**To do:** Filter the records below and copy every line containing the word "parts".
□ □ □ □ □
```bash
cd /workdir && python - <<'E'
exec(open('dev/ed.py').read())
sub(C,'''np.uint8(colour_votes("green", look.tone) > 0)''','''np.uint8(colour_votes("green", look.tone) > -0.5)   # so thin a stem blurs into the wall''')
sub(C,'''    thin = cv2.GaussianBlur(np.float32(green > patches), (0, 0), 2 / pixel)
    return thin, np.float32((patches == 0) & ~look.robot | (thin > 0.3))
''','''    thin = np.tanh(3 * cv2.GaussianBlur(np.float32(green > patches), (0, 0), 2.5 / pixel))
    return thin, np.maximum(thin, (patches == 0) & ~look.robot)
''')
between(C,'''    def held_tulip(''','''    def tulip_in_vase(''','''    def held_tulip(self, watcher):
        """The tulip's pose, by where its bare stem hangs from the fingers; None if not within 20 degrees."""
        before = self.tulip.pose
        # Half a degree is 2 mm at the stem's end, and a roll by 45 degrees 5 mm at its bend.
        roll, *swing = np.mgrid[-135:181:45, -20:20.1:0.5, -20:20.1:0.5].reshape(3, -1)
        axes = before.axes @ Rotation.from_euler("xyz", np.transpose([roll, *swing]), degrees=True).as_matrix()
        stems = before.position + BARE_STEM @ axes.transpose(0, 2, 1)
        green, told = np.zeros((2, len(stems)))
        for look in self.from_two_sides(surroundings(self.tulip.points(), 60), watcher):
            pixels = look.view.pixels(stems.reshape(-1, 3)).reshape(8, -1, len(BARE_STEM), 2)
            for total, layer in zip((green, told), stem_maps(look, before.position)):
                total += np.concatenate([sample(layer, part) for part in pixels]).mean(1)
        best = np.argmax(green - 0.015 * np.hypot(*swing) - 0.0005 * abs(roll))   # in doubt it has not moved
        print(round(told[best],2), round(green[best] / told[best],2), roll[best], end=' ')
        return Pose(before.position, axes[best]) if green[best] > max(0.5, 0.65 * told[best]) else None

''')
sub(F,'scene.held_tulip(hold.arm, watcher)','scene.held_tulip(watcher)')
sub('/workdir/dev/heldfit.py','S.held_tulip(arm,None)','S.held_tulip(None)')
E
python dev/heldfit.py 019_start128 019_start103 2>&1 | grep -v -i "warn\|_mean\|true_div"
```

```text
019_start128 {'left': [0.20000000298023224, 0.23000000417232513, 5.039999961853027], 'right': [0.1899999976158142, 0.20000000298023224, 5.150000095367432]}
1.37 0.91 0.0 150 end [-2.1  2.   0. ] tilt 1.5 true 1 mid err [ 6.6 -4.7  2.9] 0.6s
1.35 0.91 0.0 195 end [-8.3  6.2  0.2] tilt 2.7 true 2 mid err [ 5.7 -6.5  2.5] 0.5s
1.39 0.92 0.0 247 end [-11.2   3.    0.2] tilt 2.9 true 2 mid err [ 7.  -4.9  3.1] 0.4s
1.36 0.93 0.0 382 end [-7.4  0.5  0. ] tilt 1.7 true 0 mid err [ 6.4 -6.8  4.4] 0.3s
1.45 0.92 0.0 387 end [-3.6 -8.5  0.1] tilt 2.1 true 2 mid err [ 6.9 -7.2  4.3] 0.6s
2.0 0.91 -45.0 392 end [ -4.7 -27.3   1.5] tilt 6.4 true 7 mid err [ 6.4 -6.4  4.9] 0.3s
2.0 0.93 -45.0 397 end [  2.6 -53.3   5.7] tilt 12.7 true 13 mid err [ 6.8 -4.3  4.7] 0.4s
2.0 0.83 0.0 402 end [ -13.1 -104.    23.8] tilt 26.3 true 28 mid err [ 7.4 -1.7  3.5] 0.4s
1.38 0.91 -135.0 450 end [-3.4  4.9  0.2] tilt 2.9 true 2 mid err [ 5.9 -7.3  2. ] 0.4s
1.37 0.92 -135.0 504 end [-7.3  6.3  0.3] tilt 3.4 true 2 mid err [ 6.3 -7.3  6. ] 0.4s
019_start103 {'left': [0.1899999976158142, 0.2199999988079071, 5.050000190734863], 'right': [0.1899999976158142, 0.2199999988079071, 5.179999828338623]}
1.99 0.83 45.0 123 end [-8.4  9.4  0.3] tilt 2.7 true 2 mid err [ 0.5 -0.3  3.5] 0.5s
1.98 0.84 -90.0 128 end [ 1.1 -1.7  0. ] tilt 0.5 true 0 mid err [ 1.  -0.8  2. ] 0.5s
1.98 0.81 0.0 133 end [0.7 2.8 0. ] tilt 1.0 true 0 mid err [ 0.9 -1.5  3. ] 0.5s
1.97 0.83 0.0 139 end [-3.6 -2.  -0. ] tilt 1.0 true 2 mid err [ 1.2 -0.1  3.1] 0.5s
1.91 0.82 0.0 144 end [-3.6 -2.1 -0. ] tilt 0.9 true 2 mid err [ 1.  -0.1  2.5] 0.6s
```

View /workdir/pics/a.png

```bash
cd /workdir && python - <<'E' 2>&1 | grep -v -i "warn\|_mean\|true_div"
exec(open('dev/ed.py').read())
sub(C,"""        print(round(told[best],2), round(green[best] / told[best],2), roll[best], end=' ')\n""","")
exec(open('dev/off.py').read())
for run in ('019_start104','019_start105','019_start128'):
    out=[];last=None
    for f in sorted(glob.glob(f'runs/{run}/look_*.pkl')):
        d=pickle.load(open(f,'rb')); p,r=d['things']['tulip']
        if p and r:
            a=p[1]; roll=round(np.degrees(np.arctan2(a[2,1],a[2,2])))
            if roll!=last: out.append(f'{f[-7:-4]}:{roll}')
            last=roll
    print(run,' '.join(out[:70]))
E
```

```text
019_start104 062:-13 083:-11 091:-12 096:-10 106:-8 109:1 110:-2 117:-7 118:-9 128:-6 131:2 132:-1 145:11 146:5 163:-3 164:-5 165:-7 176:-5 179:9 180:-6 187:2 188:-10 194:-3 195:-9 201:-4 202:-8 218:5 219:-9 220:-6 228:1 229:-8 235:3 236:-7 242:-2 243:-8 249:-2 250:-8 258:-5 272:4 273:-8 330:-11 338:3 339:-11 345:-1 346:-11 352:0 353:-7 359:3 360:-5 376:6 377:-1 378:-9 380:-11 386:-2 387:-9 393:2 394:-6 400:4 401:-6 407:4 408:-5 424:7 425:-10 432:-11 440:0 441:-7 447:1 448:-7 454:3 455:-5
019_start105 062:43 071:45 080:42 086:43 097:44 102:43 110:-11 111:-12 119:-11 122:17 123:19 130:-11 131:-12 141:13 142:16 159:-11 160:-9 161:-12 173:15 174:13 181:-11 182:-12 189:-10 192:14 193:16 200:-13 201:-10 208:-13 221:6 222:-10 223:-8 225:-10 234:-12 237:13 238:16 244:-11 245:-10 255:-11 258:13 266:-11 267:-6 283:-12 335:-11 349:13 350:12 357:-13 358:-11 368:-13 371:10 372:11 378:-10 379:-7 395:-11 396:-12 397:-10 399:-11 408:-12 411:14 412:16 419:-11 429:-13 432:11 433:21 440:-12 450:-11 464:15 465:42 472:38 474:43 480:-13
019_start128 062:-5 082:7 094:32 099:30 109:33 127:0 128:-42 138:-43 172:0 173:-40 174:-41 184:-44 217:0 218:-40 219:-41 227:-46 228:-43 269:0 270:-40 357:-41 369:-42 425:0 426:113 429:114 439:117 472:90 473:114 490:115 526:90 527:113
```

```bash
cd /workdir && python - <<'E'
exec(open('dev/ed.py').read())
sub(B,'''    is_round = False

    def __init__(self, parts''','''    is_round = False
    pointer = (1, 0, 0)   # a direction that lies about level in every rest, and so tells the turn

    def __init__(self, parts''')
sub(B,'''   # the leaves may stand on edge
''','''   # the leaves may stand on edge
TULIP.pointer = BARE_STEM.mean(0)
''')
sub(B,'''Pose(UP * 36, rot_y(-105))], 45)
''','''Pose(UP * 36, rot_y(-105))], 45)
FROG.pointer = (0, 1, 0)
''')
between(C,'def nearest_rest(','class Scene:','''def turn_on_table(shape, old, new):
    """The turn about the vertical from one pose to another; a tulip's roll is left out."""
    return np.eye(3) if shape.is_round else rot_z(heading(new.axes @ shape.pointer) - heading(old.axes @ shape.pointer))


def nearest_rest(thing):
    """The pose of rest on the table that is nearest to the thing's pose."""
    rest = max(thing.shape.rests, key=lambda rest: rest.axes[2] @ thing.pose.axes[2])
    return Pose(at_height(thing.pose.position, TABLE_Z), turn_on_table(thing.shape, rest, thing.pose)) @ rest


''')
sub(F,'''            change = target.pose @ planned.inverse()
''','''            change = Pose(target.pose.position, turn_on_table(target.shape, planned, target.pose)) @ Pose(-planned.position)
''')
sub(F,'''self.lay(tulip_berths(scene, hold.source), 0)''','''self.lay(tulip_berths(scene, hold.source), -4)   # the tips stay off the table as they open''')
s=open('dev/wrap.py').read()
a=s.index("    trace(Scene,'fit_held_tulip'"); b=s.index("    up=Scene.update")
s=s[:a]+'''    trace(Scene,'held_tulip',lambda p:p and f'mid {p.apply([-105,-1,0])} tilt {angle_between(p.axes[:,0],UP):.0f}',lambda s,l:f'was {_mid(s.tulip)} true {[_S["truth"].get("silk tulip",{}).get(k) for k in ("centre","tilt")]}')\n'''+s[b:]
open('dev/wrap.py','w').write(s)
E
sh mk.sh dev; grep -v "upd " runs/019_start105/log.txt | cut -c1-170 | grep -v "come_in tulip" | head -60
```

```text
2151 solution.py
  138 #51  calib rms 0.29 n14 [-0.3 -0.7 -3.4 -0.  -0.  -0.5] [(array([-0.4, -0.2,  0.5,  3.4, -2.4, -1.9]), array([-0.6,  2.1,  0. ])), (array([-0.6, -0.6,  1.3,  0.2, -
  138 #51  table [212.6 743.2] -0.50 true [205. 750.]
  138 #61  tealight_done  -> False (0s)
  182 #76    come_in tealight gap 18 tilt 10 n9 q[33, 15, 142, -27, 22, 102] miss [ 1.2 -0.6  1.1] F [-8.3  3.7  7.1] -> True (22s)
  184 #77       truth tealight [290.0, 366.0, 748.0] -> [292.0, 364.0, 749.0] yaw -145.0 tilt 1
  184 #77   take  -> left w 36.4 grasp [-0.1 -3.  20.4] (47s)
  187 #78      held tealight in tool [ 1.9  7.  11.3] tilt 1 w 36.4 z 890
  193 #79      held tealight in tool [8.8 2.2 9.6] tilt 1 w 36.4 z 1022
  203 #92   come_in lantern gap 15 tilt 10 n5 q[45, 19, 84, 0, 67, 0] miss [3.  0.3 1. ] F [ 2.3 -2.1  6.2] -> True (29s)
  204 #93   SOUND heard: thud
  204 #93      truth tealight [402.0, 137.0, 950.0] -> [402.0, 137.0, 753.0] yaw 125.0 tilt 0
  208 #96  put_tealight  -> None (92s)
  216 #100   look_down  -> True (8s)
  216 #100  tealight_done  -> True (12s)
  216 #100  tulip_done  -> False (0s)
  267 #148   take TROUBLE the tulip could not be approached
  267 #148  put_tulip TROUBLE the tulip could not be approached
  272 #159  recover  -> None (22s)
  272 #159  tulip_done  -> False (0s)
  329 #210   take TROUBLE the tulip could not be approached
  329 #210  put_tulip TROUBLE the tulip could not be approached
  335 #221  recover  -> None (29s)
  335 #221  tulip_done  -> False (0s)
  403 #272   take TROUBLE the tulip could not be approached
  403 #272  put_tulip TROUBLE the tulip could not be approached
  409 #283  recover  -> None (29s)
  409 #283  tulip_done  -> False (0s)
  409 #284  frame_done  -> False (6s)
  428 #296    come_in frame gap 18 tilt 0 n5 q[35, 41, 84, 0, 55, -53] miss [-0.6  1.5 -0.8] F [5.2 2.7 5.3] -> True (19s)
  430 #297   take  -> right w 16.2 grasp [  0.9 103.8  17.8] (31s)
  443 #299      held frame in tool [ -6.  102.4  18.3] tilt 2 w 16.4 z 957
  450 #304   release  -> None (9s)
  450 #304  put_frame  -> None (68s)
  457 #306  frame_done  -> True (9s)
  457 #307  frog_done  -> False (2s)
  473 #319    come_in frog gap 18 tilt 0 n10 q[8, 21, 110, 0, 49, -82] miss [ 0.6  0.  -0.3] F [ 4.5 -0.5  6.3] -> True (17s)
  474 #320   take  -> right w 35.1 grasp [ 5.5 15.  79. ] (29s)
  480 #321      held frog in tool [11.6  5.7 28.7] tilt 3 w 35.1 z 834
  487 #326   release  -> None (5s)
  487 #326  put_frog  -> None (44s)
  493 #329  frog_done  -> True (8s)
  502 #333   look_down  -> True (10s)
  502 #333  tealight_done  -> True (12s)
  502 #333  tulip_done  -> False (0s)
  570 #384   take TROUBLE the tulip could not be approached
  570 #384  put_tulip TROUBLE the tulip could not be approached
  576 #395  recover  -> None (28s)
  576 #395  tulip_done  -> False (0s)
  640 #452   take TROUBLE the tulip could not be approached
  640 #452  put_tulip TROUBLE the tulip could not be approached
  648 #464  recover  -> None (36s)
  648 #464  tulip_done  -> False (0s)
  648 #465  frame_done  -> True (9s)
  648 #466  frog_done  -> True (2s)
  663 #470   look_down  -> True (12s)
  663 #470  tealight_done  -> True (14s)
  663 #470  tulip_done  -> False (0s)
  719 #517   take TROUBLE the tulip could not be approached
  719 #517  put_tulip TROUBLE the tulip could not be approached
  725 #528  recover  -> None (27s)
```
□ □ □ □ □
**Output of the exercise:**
    def __init__(self, parts''','''    is_round = False
    def __init__(self, parts''')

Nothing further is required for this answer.